SELECT MAX(YEAR(p.birthdate)) as max_year, wi.department as department
FROM person p INNER JOIN
     works_in wi
     ON wi.person_id = p.id
WHERE p.birthdate IS NOT NULL
GROUP BY wi.department;

      

The best indices: person(birthdate, id)

and works_in(person_id, department)

. They cover the indexes for the query and save the additional cost of reading the data pages.

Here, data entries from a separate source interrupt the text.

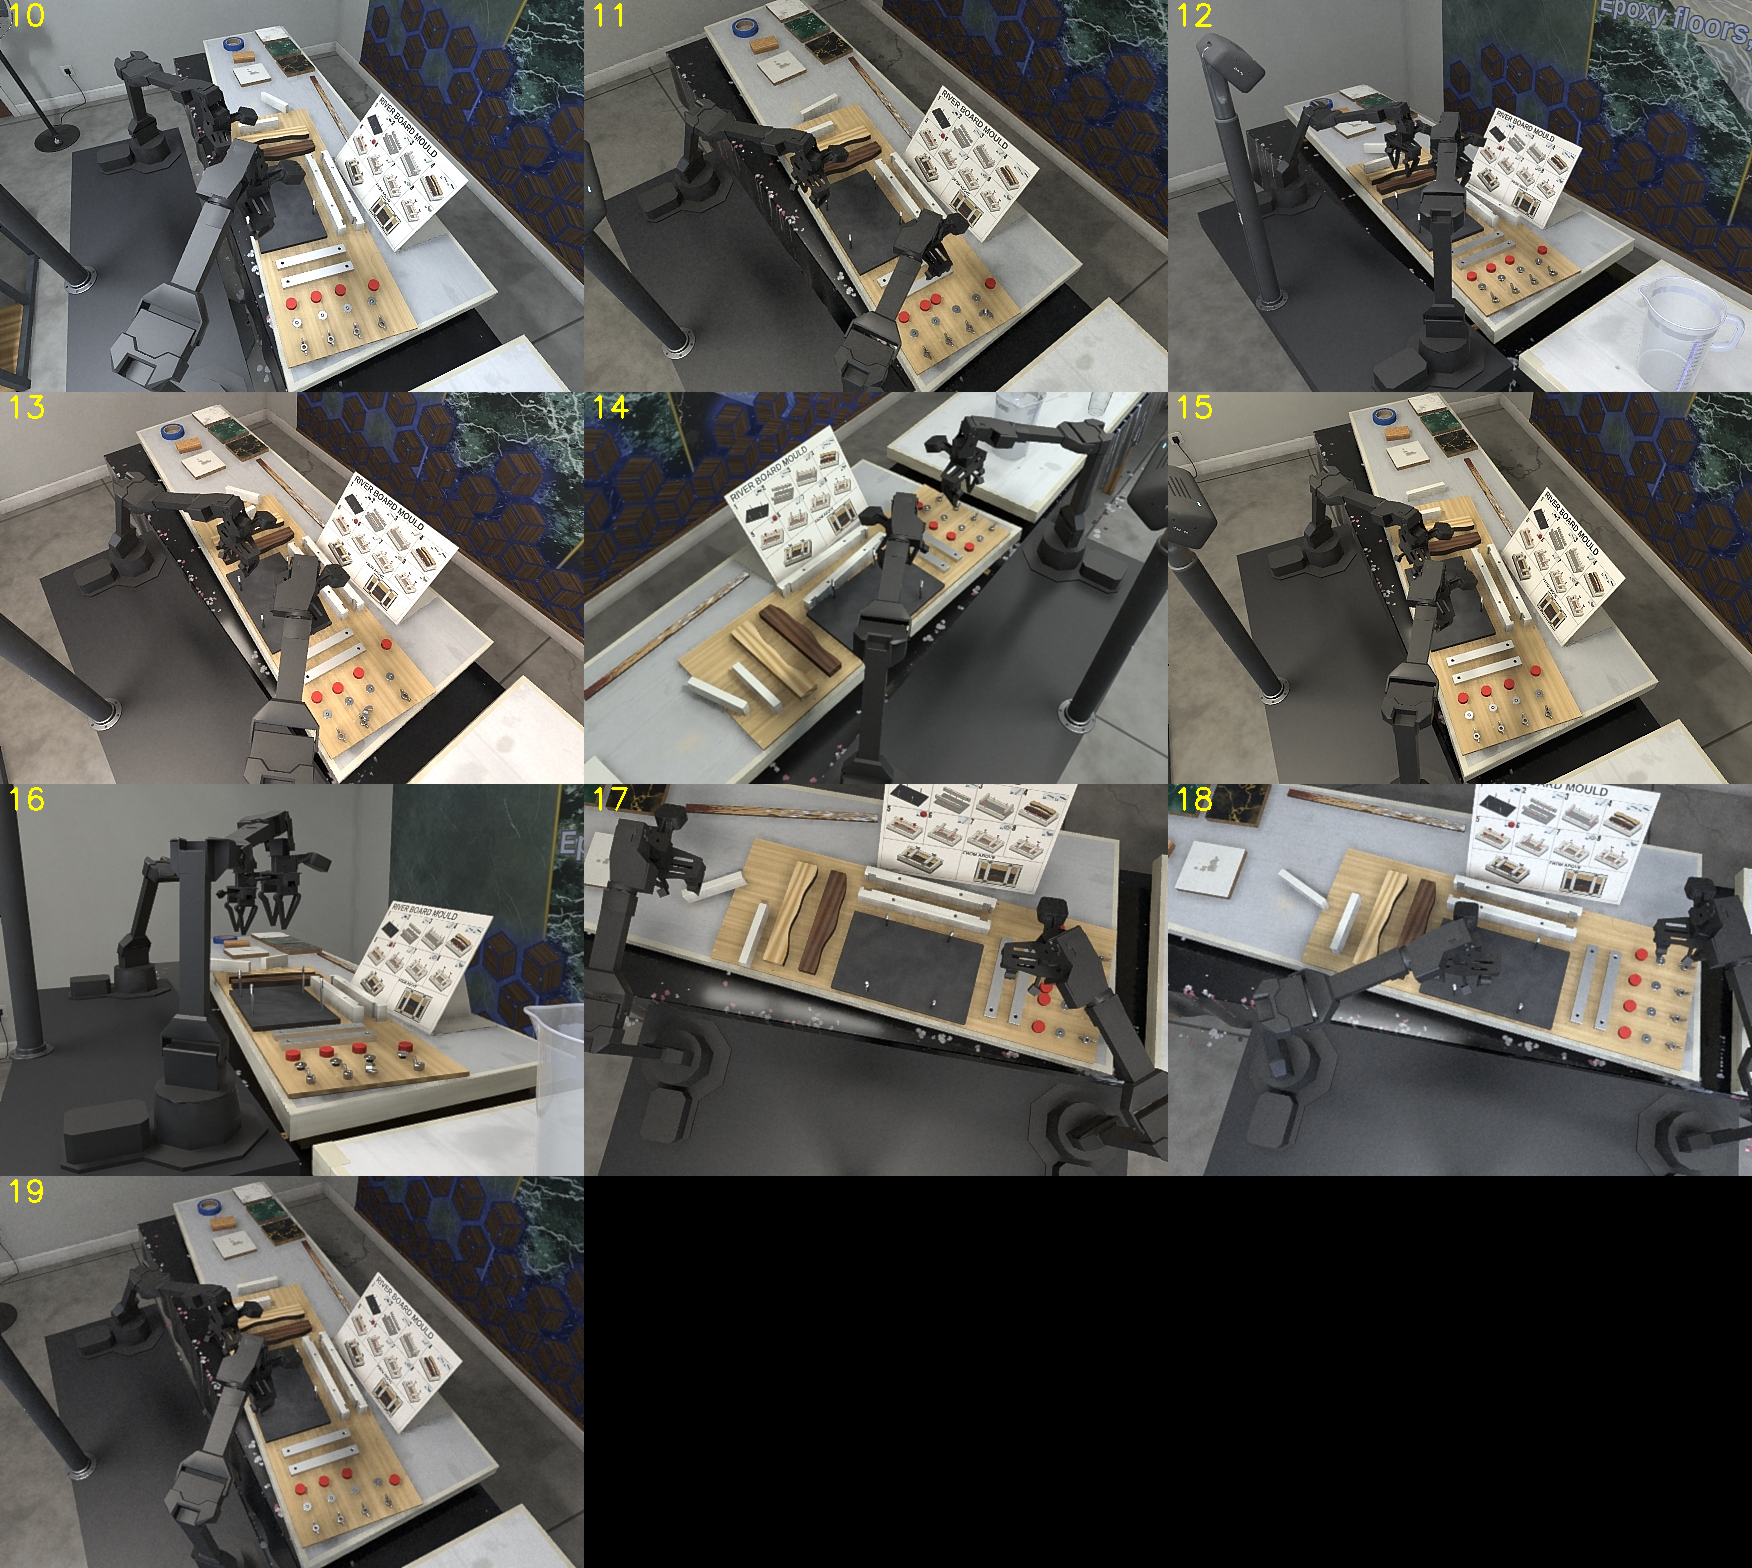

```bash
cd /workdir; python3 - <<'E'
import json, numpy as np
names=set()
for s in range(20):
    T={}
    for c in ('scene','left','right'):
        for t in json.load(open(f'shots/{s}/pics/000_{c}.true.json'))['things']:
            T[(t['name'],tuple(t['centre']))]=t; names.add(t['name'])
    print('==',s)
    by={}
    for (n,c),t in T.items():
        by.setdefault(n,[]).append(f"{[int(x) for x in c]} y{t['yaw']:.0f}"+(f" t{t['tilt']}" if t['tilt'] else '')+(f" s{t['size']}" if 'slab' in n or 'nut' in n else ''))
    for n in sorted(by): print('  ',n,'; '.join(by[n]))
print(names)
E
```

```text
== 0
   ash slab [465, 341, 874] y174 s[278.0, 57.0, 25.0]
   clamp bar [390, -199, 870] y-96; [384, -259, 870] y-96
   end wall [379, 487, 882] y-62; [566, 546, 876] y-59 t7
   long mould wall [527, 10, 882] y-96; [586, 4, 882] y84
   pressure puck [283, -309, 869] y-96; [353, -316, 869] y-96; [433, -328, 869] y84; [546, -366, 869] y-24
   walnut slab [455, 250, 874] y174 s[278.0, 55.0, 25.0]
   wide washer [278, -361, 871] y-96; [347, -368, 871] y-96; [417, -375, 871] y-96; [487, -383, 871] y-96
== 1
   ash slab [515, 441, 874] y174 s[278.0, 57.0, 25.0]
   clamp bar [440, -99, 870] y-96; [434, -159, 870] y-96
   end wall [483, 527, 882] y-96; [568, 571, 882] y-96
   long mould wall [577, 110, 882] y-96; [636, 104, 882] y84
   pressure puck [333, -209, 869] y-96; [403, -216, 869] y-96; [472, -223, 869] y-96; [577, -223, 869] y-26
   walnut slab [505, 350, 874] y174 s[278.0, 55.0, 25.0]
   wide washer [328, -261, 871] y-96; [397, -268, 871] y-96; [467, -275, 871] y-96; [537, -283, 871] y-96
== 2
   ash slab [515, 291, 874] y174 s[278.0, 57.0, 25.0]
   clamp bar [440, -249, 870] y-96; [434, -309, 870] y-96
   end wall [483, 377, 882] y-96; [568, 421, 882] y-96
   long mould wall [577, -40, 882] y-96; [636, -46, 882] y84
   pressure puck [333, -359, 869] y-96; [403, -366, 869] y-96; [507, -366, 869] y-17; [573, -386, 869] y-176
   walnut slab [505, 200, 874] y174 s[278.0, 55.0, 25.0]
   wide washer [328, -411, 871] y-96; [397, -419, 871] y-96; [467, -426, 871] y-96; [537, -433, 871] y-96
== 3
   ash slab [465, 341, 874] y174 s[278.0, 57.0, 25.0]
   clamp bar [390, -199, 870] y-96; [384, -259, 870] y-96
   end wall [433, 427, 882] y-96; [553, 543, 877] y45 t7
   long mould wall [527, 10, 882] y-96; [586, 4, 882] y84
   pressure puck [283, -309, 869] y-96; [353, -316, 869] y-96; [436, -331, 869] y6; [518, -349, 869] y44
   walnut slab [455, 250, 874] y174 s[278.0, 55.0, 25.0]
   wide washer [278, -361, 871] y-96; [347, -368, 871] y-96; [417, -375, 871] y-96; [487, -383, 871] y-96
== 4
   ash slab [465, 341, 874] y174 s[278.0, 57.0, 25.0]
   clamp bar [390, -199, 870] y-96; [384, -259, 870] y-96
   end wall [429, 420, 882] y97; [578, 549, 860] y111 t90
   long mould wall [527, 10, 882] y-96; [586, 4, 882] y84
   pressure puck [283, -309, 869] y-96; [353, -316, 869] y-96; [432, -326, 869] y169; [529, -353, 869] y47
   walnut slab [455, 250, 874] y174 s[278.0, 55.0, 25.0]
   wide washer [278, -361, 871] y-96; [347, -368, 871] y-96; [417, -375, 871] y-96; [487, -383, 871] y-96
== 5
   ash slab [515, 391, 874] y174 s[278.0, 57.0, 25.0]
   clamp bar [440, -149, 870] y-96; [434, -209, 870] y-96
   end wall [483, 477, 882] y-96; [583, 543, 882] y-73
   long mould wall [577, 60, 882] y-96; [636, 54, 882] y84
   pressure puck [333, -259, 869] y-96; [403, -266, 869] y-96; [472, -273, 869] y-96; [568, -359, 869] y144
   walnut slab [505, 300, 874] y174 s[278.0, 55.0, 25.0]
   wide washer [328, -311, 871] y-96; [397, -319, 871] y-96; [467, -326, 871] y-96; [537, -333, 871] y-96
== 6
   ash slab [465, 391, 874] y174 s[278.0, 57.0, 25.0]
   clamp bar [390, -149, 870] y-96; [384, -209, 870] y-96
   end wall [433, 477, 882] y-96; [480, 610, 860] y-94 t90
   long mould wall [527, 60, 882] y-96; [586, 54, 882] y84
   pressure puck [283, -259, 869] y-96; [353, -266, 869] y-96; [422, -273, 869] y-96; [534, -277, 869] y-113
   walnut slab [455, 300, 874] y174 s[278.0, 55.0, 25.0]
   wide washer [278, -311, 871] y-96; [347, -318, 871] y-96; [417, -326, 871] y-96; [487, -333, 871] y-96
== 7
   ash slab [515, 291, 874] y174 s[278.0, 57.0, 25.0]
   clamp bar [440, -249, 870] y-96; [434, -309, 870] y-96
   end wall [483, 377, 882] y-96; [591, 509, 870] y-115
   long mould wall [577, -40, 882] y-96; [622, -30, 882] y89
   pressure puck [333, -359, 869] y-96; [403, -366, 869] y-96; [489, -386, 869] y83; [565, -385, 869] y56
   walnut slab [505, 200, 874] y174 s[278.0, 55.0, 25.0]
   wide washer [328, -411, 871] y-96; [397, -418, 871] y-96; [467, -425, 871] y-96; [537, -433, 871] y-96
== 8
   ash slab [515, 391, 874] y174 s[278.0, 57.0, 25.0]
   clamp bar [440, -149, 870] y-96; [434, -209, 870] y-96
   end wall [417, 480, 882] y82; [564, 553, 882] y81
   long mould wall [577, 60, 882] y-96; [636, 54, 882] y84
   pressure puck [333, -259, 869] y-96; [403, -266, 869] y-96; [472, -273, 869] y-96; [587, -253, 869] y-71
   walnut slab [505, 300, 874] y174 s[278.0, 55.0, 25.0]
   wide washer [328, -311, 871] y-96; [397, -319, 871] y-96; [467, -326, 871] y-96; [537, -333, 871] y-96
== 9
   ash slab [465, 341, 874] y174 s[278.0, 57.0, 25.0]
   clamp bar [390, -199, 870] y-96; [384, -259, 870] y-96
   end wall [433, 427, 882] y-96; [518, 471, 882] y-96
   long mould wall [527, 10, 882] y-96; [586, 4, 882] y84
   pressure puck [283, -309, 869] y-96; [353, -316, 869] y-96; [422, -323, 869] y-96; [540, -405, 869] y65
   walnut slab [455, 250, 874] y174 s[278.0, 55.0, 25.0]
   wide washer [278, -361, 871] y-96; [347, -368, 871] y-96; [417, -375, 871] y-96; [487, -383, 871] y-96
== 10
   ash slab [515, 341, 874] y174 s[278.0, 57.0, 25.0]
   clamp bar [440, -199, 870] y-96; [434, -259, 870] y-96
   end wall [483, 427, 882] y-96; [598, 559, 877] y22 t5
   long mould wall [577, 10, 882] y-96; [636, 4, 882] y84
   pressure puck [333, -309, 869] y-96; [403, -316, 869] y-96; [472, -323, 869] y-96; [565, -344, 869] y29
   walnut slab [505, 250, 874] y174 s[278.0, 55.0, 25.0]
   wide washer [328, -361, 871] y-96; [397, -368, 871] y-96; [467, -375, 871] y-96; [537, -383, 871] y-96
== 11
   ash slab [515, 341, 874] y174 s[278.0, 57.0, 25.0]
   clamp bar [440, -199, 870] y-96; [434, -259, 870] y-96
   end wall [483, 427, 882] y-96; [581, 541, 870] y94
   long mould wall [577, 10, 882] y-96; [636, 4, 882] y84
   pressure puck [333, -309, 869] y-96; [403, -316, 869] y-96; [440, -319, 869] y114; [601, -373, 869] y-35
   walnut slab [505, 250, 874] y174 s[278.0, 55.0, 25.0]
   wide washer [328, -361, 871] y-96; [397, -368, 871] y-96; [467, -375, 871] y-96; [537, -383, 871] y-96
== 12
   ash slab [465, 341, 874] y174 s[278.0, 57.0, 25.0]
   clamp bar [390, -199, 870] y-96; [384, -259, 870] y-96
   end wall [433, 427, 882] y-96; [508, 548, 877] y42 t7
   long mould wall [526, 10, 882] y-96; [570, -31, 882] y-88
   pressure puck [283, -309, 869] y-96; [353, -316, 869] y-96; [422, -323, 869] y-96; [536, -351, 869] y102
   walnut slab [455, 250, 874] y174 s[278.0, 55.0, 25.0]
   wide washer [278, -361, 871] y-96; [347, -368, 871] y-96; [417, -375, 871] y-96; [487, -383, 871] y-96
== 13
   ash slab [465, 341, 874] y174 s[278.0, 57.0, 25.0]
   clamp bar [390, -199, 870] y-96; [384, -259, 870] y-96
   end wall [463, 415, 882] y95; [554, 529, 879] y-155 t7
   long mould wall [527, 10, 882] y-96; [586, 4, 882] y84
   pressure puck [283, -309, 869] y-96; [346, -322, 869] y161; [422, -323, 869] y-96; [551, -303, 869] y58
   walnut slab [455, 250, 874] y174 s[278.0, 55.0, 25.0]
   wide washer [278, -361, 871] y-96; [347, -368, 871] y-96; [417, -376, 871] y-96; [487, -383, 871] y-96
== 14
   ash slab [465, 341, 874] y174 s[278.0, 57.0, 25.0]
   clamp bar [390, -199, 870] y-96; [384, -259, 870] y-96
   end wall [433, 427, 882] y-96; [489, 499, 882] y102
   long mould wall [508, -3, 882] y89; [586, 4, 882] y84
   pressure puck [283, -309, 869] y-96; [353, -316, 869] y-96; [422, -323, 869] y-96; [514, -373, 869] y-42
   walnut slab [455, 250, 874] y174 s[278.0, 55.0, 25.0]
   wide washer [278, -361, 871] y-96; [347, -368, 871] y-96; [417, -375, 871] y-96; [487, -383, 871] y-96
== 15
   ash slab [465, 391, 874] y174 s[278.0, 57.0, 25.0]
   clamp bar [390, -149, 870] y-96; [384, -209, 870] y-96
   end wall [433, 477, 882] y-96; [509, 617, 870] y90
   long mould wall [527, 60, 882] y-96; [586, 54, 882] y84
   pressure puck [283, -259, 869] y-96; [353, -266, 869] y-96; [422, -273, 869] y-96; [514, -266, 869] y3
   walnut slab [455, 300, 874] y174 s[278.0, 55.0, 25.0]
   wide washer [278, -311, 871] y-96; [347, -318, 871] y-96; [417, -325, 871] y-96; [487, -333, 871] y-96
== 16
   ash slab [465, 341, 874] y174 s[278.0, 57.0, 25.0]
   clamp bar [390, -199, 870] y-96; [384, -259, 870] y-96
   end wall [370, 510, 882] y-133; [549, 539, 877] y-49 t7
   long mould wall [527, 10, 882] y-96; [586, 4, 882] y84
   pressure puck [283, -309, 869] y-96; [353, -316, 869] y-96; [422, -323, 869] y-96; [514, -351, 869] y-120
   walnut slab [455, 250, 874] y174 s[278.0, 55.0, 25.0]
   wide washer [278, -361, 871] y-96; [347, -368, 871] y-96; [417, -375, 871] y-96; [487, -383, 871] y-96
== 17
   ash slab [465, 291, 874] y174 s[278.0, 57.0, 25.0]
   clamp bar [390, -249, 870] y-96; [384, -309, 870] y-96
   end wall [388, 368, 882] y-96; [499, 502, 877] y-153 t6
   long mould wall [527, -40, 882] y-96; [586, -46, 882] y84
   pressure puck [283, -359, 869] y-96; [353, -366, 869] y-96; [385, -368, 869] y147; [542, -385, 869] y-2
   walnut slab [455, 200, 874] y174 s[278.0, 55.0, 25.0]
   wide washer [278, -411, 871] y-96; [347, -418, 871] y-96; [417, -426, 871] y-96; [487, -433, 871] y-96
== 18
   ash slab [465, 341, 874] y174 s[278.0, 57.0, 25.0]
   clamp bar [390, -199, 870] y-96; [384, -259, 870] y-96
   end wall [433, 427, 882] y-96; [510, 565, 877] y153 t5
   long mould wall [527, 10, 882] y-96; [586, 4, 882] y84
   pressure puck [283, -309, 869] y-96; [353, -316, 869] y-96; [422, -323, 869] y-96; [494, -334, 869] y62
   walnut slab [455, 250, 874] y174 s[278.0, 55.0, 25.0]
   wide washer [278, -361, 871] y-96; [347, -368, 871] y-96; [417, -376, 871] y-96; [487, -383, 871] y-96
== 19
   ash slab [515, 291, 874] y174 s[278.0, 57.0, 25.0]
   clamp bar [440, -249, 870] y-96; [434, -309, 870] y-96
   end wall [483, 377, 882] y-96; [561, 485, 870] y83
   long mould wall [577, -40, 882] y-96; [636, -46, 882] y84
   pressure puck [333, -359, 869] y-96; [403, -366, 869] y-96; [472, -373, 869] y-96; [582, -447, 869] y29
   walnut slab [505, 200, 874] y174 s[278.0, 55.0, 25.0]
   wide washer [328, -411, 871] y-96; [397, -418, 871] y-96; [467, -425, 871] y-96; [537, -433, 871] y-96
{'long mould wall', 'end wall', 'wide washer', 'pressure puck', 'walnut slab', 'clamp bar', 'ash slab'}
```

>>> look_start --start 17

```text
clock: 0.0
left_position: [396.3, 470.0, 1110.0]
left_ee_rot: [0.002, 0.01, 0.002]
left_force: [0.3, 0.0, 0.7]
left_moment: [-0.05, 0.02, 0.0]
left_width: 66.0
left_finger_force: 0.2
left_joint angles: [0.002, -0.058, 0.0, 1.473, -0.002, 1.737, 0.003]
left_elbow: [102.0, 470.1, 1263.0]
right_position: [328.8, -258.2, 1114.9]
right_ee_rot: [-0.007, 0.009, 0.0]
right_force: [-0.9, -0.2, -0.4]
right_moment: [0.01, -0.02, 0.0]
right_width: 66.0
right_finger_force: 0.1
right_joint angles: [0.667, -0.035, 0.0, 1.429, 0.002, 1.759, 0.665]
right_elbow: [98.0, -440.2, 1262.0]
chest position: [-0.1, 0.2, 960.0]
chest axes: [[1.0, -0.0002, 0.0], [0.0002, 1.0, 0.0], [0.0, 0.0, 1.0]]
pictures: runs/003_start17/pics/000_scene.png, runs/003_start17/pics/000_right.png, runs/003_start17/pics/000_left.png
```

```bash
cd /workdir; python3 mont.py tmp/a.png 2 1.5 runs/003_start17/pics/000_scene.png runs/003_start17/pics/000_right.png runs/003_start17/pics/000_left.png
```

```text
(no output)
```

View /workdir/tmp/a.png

By the way, if a lot of people have no NULL

births (i.e. there are departments where everyone has a birth date NULL

), the query is basically equivalent to:

SELECT MAX(YEAR(p.birthdate)) as max_year, wi.department as department
FROM person p INNER JOIN
     works_in wi
     ON wi.person_id = p.id
GROUP BY wi.department;

      

For this, the best indices person(id, birthdate)

and works_in(person_id, department)

.



EDIT:

I cannot think of an easy way to solve the problem. More powerful hardware is one solution.

If you really need this information quickly, more work is needed.

One approach is to add the maximum date of birth to the table departments

and add triggers. For works_in

you need triggers for update

, insert

and delete

. For persons

only update

(presumably insert

and delete

will be processed works_in

). This saves the final group by

, which should be a big savings.

A simpler approach is to add the maximum date of birth just before works_in

. However, you still need the final aggregation and it can be expensive.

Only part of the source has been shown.